The Ghana Statistical Service (GSS) on Wednesday announced a further drop in the country’s inflation rate to 13.7 percent in June, 4.7 percentage points lower than 18.4 percent in May.
“This is the sixth consecutive year-on-year decline in inflation and the lowest since December 2021, signaling that policies introduced to strengthen the economy are beginning to yield results,” GSS Government Statistician Alhassan Iddrisu said during the regular monthly briefing.
According to Iddrisu, the slower rate of inflation in June was due to easing food and non-food inflation.

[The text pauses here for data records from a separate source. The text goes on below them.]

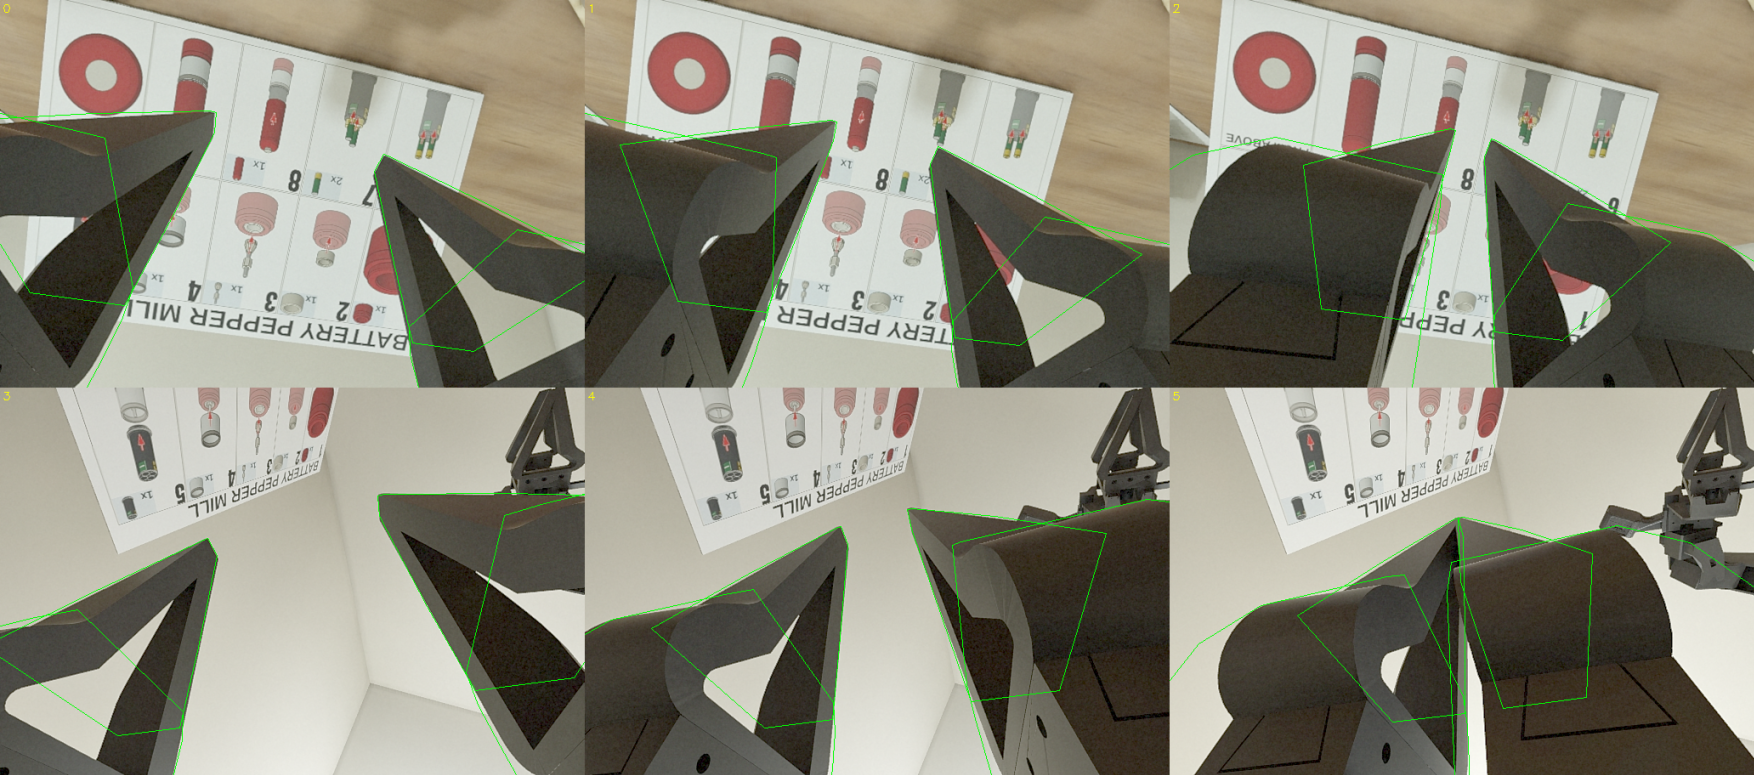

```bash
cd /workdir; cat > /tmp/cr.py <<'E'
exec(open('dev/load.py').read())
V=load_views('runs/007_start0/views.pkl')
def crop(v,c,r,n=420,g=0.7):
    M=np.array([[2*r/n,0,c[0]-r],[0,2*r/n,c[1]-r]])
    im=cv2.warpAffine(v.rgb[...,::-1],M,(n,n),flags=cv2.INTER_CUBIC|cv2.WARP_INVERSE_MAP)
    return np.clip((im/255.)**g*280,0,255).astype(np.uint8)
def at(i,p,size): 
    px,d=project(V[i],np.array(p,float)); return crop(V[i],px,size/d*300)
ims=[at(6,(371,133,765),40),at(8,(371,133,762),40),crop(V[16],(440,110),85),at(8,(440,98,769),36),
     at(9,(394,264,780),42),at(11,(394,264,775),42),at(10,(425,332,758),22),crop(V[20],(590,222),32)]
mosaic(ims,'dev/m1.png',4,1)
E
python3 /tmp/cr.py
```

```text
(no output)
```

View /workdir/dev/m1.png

Compared to May, food inflation declined by 6.5 percentage points to 16.3 percent in June, while non-food inflation decreased by 3 percentage points to 11.4 percent.
Meanwhile, the inflation rate for locally produced and imported items stood at 14 percent and 12.5 percent, respectively.
“The consistently slower rates of inflation we are seeing in recent times show that the underlying pressures driving inflation are easing. It is a clear signal of price stability and short-term price easing,” Iddrisu noted.
He said that the appreciation of the local cedi currency has also helped slow down the rise in inflation for imported items and also indirectly affected locally produced items whose inputs are imported.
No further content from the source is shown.